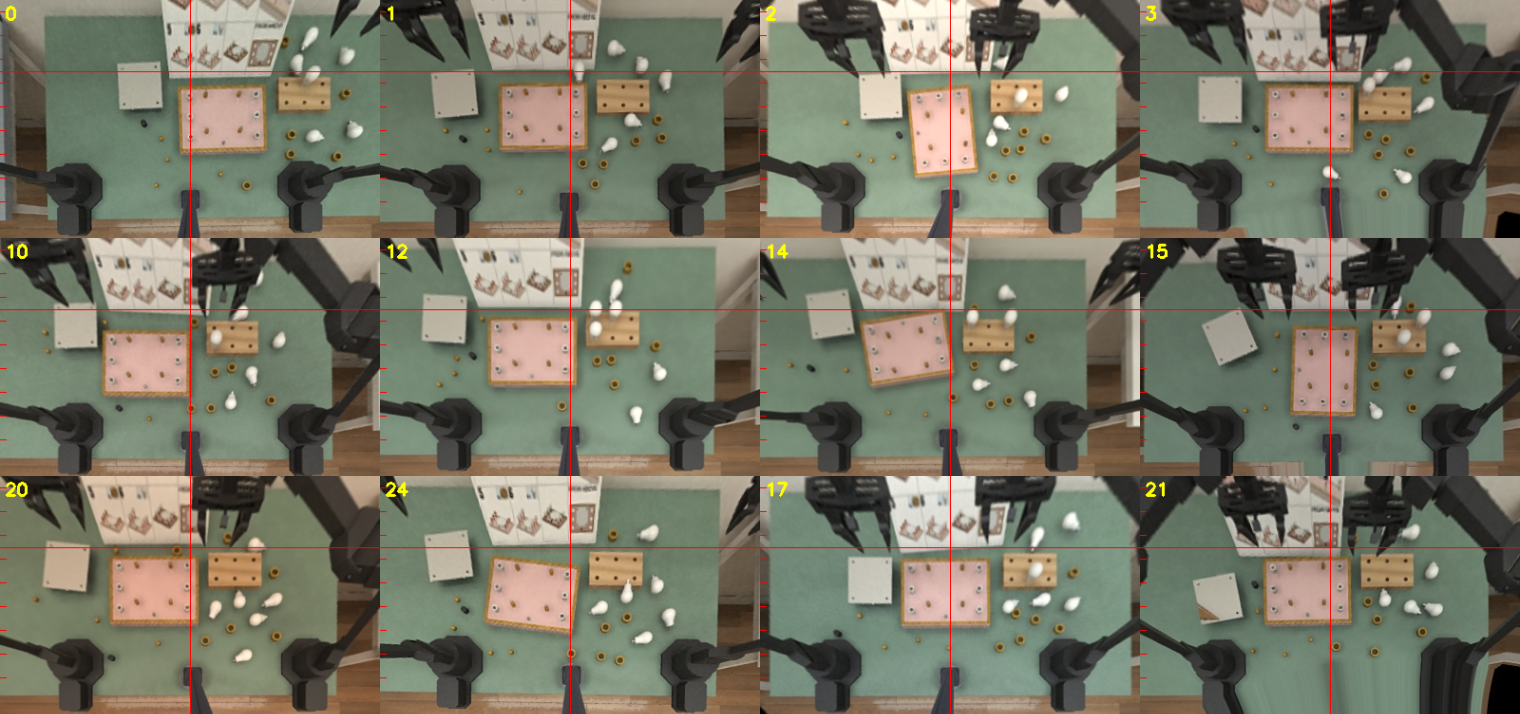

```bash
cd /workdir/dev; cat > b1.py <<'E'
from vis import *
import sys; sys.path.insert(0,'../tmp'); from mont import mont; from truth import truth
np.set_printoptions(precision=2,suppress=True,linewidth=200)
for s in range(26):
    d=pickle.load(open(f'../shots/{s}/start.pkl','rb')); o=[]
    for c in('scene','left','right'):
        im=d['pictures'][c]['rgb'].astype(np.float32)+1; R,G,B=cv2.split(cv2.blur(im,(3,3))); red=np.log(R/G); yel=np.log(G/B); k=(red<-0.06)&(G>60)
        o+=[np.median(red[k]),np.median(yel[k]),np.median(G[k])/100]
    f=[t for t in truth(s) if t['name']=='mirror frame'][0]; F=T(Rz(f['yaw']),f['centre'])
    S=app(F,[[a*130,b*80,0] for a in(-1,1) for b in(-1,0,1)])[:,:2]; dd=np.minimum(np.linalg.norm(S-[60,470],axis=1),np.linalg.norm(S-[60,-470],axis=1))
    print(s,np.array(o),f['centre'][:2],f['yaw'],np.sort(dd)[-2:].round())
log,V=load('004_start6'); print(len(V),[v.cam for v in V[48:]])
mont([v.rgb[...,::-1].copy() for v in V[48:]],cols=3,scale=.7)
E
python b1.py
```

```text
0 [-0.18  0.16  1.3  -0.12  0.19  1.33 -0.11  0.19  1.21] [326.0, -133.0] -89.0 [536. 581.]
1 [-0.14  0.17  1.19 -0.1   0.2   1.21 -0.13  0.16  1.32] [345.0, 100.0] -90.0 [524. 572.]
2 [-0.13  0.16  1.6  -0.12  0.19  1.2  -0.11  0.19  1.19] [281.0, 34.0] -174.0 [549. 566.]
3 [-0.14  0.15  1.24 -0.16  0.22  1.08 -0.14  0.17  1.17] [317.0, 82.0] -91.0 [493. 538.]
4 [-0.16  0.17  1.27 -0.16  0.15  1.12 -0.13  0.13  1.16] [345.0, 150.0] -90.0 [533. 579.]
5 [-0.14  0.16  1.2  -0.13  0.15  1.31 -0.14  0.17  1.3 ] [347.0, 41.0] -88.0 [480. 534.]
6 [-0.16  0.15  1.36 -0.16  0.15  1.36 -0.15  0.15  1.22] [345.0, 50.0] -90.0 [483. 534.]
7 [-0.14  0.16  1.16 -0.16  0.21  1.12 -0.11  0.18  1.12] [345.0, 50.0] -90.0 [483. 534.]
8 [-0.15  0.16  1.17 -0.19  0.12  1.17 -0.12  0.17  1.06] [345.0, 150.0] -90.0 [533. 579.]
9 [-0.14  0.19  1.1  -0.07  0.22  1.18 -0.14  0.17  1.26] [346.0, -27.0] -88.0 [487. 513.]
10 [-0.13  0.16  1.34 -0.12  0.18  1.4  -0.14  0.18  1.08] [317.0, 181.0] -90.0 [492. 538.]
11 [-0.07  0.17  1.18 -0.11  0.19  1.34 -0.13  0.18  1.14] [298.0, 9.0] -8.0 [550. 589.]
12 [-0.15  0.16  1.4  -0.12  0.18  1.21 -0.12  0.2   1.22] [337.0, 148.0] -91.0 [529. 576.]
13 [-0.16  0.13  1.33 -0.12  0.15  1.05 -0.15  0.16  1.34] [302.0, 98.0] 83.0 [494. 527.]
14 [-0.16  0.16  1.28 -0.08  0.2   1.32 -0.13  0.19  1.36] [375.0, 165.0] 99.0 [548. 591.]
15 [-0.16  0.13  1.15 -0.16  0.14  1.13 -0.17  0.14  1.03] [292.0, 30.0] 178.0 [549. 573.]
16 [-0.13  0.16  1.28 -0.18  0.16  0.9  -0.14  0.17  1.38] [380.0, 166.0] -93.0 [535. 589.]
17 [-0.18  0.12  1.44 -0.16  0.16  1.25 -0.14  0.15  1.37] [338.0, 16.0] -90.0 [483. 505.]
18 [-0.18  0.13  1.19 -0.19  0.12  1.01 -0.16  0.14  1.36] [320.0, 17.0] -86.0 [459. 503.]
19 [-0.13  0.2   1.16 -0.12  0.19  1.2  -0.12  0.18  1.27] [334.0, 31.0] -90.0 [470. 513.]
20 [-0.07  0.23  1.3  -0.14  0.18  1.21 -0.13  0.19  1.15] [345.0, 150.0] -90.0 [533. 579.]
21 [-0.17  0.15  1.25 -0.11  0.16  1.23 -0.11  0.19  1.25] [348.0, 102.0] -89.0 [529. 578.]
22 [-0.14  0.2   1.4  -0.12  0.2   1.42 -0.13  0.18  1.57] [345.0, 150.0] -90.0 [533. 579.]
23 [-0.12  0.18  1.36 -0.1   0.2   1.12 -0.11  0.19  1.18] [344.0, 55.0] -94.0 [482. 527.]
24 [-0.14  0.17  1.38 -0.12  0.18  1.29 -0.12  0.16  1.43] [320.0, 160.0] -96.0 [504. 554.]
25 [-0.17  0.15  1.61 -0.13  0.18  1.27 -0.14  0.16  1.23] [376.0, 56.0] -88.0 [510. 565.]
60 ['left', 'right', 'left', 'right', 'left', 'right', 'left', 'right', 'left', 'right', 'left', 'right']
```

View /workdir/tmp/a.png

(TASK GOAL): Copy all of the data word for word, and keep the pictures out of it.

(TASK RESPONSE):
```bash
cd /workdir/dev; cat > b1.py <<'E'
from vis import *
import sys; sys.path.insert(0,'../tmp'); from mont import mont; from truth import truth
np.set_printoptions(precision=2,suppress=True,linewidth=200)
for s in range(26):
    d=pickle.load(open(f'../shots/{s}/start.pkl','rb')); o=[]
    for c in('scene','left','right'):
        im=d['pictures'][c]['rgb'].astype(np.float32)+1; R,G,B=cv2.split(cv2.blur(im,(3,3))); red=np.log(R/G); yel=np.log(G/B); k=(red<-0.06)&(G>60)
        o+=[np.median(red[k]),np.median(yel[k]),np.median(G[k])/100]
    f=[t for t in truth(s) if t['name']=='mirror frame'][0]; F=T(Rz(f['yaw']),f['centre'])
    S=app(F,[[a*130,b*80,0] for a in(-1,1) for b in(-1,0,1)])[:,:2]; dd=np.minimum(np.linalg.norm(S-[60,470],axis=1),np.linalg.norm(S-[60,-470],axis=1))
    print(s,np.array(o),f['centre'][:2],f['yaw'],np.sort(dd)[-2:].round())
log,V=load('004_start6'); print(len(V),[v.cam for v in V[48:]])
mont([v.rgb[...,::-1].copy() for v in V[48:]],cols=3,scale=.7)
E
python b1.py
```

```text
0 [-0.18  0.16  1.3  -0.12  0.19  1.33 -0.11  0.19  1.21] [326.0, -133.0] -89.0 [536. 581.]
1 [-0.14  0.17  1.19 -0.1   0.2   1.21 -0.13  0.16  1.32] [345.0, 100.0] -90.0 [524. 572.]
2 [-0.13  0.16  1.6  -0.12  0.19  1.2  -0.11  0.19  1.19] [281.0, 34.0] -174.0 [549. 566.]
3 [-0.14  0.15  1.24 -0.16  0.22  1.08 -0.14  0.17  1.17] [317.0, 82.0] -91.0 [493. 538.]
4 [-0.16  0.17  1.27 -0.16  0.15  1.12 -0.13  0.13  1.16] [345.0, 150.0] -90.0 [533. 579.]
5 [-0.14  0.16  1.2  -0.13  0.15  1.31 -0.14  0.17  1.3 ] [347.0, 41.0] -88.0 [480. 534.]
6 [-0.16  0.15  1.36 -0.16  0.15  1.36 -0.15  0.15  1.22] [345.0, 50.0] -90.0 [483. 534.]
7 [-0.14  0.16  1.16 -0.16  0.21  1.12 -0.11  0.18  1.12] [345.0, 50.0] -90.0 [483. 534.]
8 [-0.15  0.16  1.17 -0.19  0.12  1.17 -0.12  0.17  1.06] [345.0, 150.0] -90.0 [533. 579.]
9 [-0.14  0.19  1.1  -0.07  0.22  1.18 -0.14  0.17  1.26] [346.0, -27.0] -88.0 [487. 513.]
10 [-0.13  0.16  1.34 -0.12  0.18  1.4  -0.14  0.18  1.08] [317.0, 181.0] -90.0 [492. 538.]
11 [-0.07  0.17  1.18 -0.11  0.19  1.34 -0.13  0.18  1.14] [298.0, 9.0] -8.0 [550. 589.]
12 [-0.15  0.16  1.4  -0.12  0.18  1.21 -0.12  0.2   1.22] [337.0, 148.0] -91.0 [529. 576.]
13 [-0.16  0.13  1.33 -0.12  0.15  1.05 -0.15  0.16  1.34] [302.0, 98.0] 83.0 [494. 527.]
14 [-0.16  0.16  1.28 -0.08  0.2   1.32 -0.13  0.19  1.36] [375.0, 165.0] 99.0 [548. 591.]
15 [-0.16  0.13  1.15 -0.16  0.14  1.13 -0.17  0.14  1.03] [292.0, 30.0] 178.0 [549. 573.]
16 [-0.13  0.16  1.28 -0.18  0.16  0.9  -0.14  0.17  1.38] [380.0, 166.0] -93.0 [535. 589.]
17 [-0.18  0.12  1.44 -0.16  0.16  1.25 -0.14  0.15  1.37] [338.0, 16.0] -90.0 [483. 505.]
18 [-0.18  0.13  1.19 -0.19  0.12  1.01 -0.16  0.14  1.36] [320.0, 17.0] -86.0 [459. 503.]
19 [-0.13  0.2   1.16 -0.12  0.19  1.2  -0.12  0.18  1.27] [334.0, 31.0] -90.0 [470. 513.]
20 [-0.07  0.23  1.3  -0.14  0.18  1.21 -0.13  0.19  1.15] [345.0, 150.0] -90.0 [533. 579.]
21 [-0.17  0.15  1.25 -0.11  0.16  1.23 -0.11  0.19  1.25] [348.0, 102.0] -89.0 [529. 578.]
22 [-0.14  0.2   1.4  -0.12  0.2   1.42 -0.13  0.18  1.57] [345.0, 150.0] -90.0 [533. 579.]
23 [-0.12  0.18  1.36 -0.1   0.2   1.12 -0.11  0.19  1.18] [344.0, 55.0] -94.0 [482. 527.]
24 [-0.14  0.17  1.38 -0.12  0.18  1.29 -0.12  0.16  1.43] [320.0, 160.0] -96.0 [504. 554.]
25 [-0.17  0.15  1.61 -0.13  0.18  1.27 -0.14  0.16  1.23] [376.0, 56.0] -88.0 [510. 565.]
60 ['left', 'right', 'left', 'right', 'left', 'right', 'left', 'right', 'left', 'right', 'left', 'right']
```

View /workdir/tmp/a.png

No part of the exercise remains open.